By the end of this year, Kallepalli will have five PhD students in his lab whose projects encompass Fourier ptychography microscopy for malaria imaging; leveraging 3D-printing to create microscopy hardware; exploring functional near-infrared spectroscopy for brain imaging; understanding glioblastoma tumors’ microenvironment; and pursuing the project with Forbes, which looks at the interaction of biological tissue with single photons. “What we are trying to do is understand how light interacts with biological tissue and where it can best be applied,” says Kallepalli of his team’s focus. “These explorations are based on collaborations, connections, and professional networks, and we take those tools to different people's labs, so the projects are quite diverse. In my team, each individual student has about a 10% overlap with the others, so we’re perpetuating a culture of collaboration. If everybody's project has an overlap, they naturally work together.”

That sense of creating a collaborative environment, mentoring young researchers, and facilitating connections is a role that Kallepalli embraces. “Miles mentioned to me a long time ago that the people you end up working with are almost more important than the problem you're trying to solve, because if the people are fantastic and the culture is great, you will solve any problem as best as is possible.”

Kallepalli’s recently returned from a visit with Professor Joseph Culver’s group at Washington University in St. Louis, interested in what innovations might be possible to improve the depth resolution of the functional infrared-spectroscopy systems that that group specializes in. (Notably, Culver’s lab includes 2025 SPIE-Franz Hillenkamp Postdoctoral Fellow Morgan Fogarty). There will be follow-up trips, alongside the PhD student who is part of the collaboration between Kallepalli and Culver’s teams: “We want to build a functional near-infrared spectroscopy system at Strathclyde to study the rehabilitation process of stroke patients.” And, per his MO, Kallepalli wants to ensure emerging researchers are involved and engaged.  
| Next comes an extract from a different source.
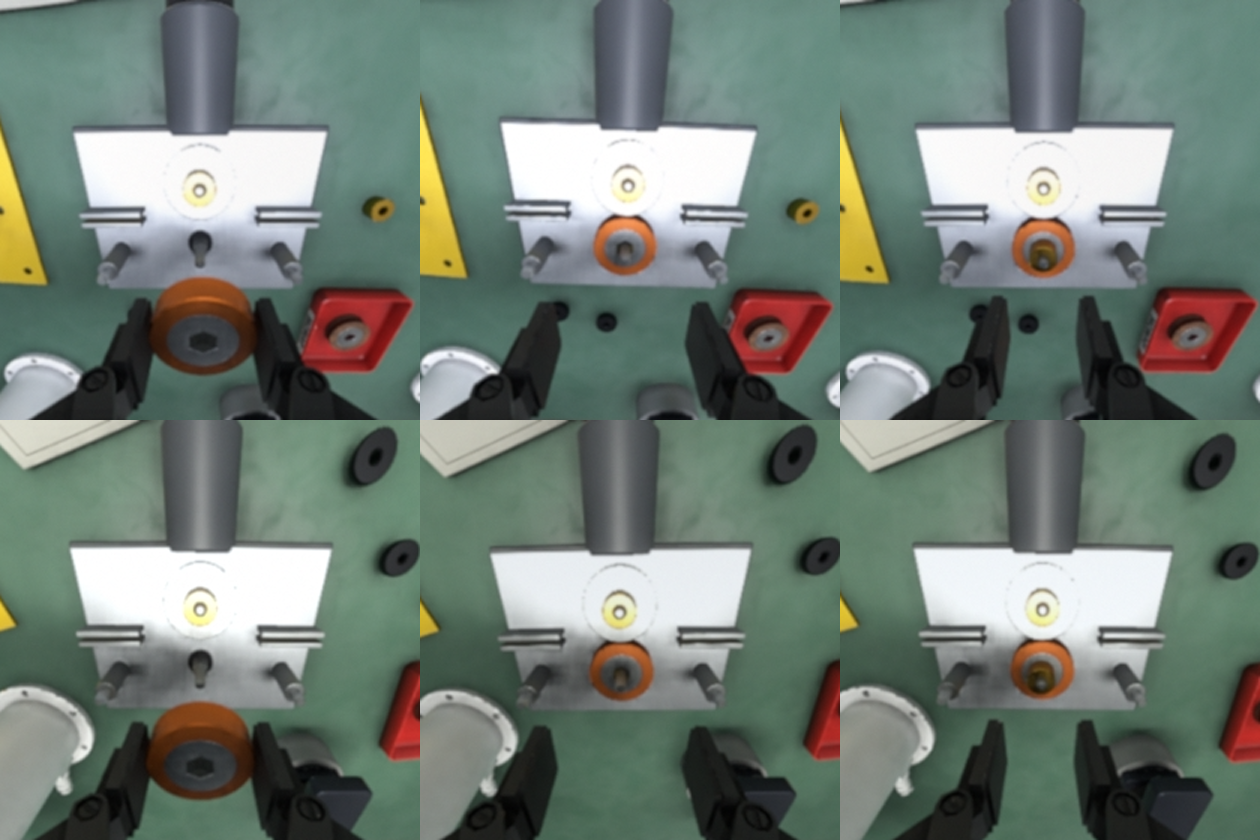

“My students all do outreach,” he says. “They submit conference papers. My first PhD student just got a grant to attend a conference in Manchester. He went to the SPIE Biophotonics Summer School this year, and he’ll spend two months in South Africa next year working with my colleague Professor Pieter Neethling at Stellenbosch University. I met Pieter on a visit to Stellenbosch in 2023 and had a wonderful time engaging with him; now he's going to host one of my students, and one of his students is going to visit my lab in exchange.” Kallepalli pauses, but only for a moment. “It is my responsibility to make these opportunities available to the students,” he says, “to make the right opportunity for the right student available at the right time, and to provide opportunities for my students that allow them to have the best possible experience.”